Crimson Bound

He looked up then. A strand of his pale brown hair had fallen between his eyes—he didn’t wear it neatly curled like so many men of the court. It made him look more real, even now, when he was wearing the bland expression that she had learned was his armor.

 

“Because I was reading her diary last time I was at Chateau de Lune,” he said. “Right up until I met a forestborn and got a little bit distracted.”

 

“You went to Chateau de Lune and spent your time in the library?”

 

“Nearly every day,” said Armand. “I learned pretty quickly that memorizing my mother’s library hadn’t actually taught me how to act in a court, and all the lessons she gave me were twenty years old. La Fontaine was the only person who didn’t laugh at me.”

 

“And then you taught them all a lesson.”

 

His mouth quirked. “I really don’t think anyone at court has learned anything. Are you done being suspicious now, or do you want to search me for deadly weapons?”

 

“You are a weapon,” Rachelle muttered, remembering the adoration of the people at his audience and the growing resentment she saw in the streets of Rocamadour every day.

 

“True enough.” His voice had gone colorless; he looked down at the table. After a moment, he asked, “How is finding that door going to help you? Are you having trouble getting into the Forest on your own?”

 

“If I asked,” she said quietly and distinctly, “the Great Forest would open up to me this instant, and I could walk into it and have the forestborn finish making me into one of them.”

 

“Then are you trying to escape them?”

 

He looked up at her again. Sunlight dappled his face, catching at his cheekbones and glowing through his eyelashes.
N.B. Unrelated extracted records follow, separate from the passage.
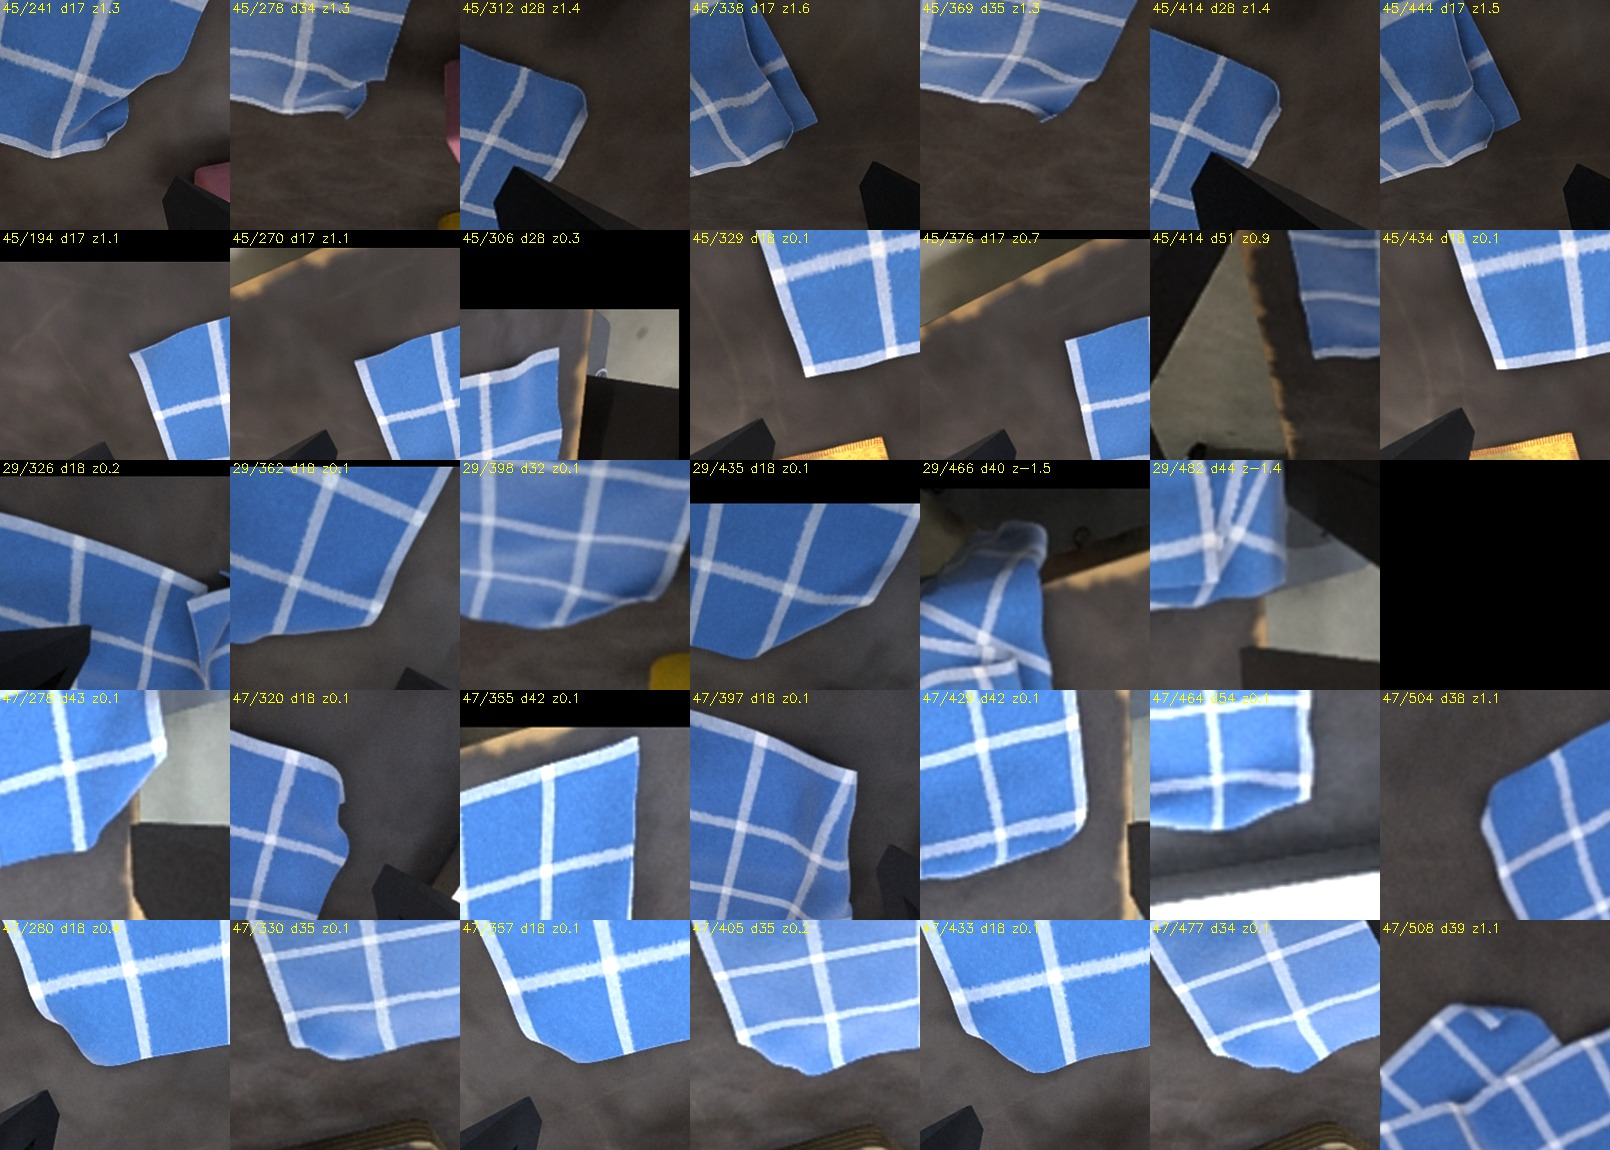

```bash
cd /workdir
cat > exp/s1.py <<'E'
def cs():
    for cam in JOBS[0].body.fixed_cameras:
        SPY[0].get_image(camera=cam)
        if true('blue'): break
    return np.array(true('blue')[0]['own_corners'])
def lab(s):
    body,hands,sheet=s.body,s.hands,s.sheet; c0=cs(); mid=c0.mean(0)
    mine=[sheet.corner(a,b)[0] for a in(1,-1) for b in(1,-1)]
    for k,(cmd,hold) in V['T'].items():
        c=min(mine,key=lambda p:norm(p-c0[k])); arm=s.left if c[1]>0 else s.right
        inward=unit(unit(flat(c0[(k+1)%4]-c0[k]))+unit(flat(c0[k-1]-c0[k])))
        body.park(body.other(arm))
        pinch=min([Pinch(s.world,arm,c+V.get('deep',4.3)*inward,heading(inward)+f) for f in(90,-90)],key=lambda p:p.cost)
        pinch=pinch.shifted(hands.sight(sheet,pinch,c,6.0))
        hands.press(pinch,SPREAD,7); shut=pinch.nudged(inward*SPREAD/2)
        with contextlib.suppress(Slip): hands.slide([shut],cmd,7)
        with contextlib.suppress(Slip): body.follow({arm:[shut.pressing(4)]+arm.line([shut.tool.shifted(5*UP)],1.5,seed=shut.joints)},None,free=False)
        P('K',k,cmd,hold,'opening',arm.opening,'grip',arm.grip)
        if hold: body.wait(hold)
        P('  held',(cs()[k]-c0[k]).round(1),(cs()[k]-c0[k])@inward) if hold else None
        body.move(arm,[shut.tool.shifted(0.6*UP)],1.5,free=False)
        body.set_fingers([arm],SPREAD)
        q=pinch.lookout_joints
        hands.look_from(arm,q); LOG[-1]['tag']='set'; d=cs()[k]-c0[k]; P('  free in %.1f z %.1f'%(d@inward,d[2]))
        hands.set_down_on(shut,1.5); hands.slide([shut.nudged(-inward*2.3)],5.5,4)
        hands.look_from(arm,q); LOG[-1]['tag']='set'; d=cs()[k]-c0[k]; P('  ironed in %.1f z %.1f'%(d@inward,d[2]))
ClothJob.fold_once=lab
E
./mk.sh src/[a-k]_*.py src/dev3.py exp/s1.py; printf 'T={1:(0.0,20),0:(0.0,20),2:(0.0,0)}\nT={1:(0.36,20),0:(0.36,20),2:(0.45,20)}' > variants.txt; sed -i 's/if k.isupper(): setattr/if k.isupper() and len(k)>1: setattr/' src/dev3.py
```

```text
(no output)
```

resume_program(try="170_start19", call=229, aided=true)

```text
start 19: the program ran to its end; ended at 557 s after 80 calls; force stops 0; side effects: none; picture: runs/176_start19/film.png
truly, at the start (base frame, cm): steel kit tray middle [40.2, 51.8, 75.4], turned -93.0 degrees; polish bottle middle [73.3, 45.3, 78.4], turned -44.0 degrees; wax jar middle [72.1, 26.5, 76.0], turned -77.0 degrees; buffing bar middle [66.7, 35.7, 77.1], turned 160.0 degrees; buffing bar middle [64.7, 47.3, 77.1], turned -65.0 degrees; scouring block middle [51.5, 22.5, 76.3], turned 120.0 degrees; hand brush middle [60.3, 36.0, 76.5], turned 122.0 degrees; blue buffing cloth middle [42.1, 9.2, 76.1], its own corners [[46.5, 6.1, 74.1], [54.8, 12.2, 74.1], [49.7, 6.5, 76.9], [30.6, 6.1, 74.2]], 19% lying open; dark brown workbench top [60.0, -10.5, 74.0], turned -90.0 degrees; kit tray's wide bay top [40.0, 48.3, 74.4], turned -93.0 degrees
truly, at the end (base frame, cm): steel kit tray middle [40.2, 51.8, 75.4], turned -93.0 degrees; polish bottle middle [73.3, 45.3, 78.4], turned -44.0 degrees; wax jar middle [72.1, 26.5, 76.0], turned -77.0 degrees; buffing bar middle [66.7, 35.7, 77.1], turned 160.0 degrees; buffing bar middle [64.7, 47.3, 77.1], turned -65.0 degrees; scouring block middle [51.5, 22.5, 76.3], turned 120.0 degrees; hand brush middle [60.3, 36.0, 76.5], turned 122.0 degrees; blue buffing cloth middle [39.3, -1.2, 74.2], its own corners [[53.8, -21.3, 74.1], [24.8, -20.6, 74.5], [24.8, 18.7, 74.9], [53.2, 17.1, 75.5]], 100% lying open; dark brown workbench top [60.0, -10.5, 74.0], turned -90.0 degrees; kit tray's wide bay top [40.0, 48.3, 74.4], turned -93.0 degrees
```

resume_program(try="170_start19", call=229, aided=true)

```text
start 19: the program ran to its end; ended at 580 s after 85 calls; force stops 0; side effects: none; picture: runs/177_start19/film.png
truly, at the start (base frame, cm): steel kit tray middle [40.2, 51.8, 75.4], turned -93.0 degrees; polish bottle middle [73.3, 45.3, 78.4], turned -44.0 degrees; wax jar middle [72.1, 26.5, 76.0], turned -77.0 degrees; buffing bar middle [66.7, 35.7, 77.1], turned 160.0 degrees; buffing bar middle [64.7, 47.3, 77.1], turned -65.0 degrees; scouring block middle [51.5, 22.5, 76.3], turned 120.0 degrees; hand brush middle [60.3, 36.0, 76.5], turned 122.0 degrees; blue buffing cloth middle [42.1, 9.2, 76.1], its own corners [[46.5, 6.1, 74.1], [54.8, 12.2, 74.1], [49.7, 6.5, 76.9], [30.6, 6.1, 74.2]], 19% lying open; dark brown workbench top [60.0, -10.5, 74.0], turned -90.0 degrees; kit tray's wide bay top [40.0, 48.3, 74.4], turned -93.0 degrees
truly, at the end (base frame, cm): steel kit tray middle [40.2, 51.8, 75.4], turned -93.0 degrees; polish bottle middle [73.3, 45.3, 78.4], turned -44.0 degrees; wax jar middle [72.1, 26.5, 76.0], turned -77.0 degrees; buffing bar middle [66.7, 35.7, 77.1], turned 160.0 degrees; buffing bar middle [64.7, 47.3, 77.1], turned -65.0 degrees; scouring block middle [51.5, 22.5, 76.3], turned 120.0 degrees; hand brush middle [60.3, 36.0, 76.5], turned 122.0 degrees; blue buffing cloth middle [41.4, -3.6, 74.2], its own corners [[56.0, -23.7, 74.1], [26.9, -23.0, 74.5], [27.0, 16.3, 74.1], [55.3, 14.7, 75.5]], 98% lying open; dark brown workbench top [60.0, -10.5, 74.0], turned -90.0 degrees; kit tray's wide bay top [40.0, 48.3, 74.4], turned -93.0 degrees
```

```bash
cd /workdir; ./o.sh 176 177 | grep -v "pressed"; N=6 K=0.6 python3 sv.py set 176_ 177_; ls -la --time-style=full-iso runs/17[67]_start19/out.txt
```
She couldn’t read his expression, but she almost thought he looked hopeful.

 

“Don’t imagine,” she said, “that I am anything so kind as you pretend to be.”

 

If he really was a saint, if he was fool enough to have hope, then she was going to destroy it. The kind of hope that saints had didn’t exist, and she wanted to ruin him. She wanted to drag him into darkness and crush and rend and break him, until all the hope went out of his eyes and there was nothing, nothing, nothing left for anyone to hope.

 

The air was sweet and cold on her skin. Like the air in the Great Forest.

 

She turned away abruptly. “Keep reading,” she said, and strode toward the other end of the library. Her joints felt slick and shaky. The hunger for destruction was gone, but she felt hollowed out in its absence.

 

It was the hunger for the Great Forest. The hunger to become one of the forestborn. The hunger to become more and infinitely more like the Devourer, until there was nothing left in her that remembered being human.

 

Someday she would lose herself to it. She had always known this. She had mostly stopped fearing it. But now she was almost sick with fear, because she couldn’t lose herself when she was so close, when she finally had a chance to fight the Devourer and win.

 

Her fingernails dug into her palms. I won’t, she thought. I won’t.

 

She was at the door now. She leaned her head against the carved wood and sighed.

 

Somebody drew a breath from the other side of the door.

 

She didn’t think. She flung the door open—felt it bang against the person—and lunged out into the hallway, drawing her sword. But the door blocked her view for a crucial moment, so she only caught a glimpse of somebody tall—probably a man—dodging into a side passage.

 

She nearly ran after him, but she couldn’t very well leave Armand behind.

 

Armand. She whirled around, half expecting to see him surrounded by armed men, but he was still sitting at the table, looking up at her curiously.

 

“What was that?” he asked.

 

“Somebody standing outside the door to listen.” Rachelle grabbed the lamp off the table and starting inspecting the library. Her back prickled, but nobody was hiding in the shadows among the shelves.

 

“Oh.” Armand shrugged and looked back at the book. “Probably an assassin, or somebody who wanted to kiss my feet.” He sounded bored.

 

Rachelle reached the opposite side of the library and swept open the door on that end. Nobody there either.

 

“Have there been a lot of them?” she asked.

 

He didn’t look up. “You saw the crowd at my audience.”

 

“Assassins, I mean.”

 

“Five attempts. No, six, counting yesterday. My cousin Vincent really doesn’t like me.”

 

“How do you know he’s the one?” asked Rachelle. “Maybe it’s Raoul Courtavel.”

 

Armand’s mouth tightened; when he spoke again, his voice was sharp and precise. “You know quite well it can’t be Raoul.”

 

“Why not?” Rachelle asked curiously. She hadn’t expected him to be so offended.

 

He stared at her for a moment. “Raoul is the only child of the royal house who’s never hated me,” he said. “Before or after. He would never do that to me. And I would never do anything to hurt him. That’s why Vincent wants me dead. He knows that if the King died without naming an heir, I’d throw my support behind Raoul. And unlike the King, Vincent is too shortsighted to realize that killing me would cause riots.”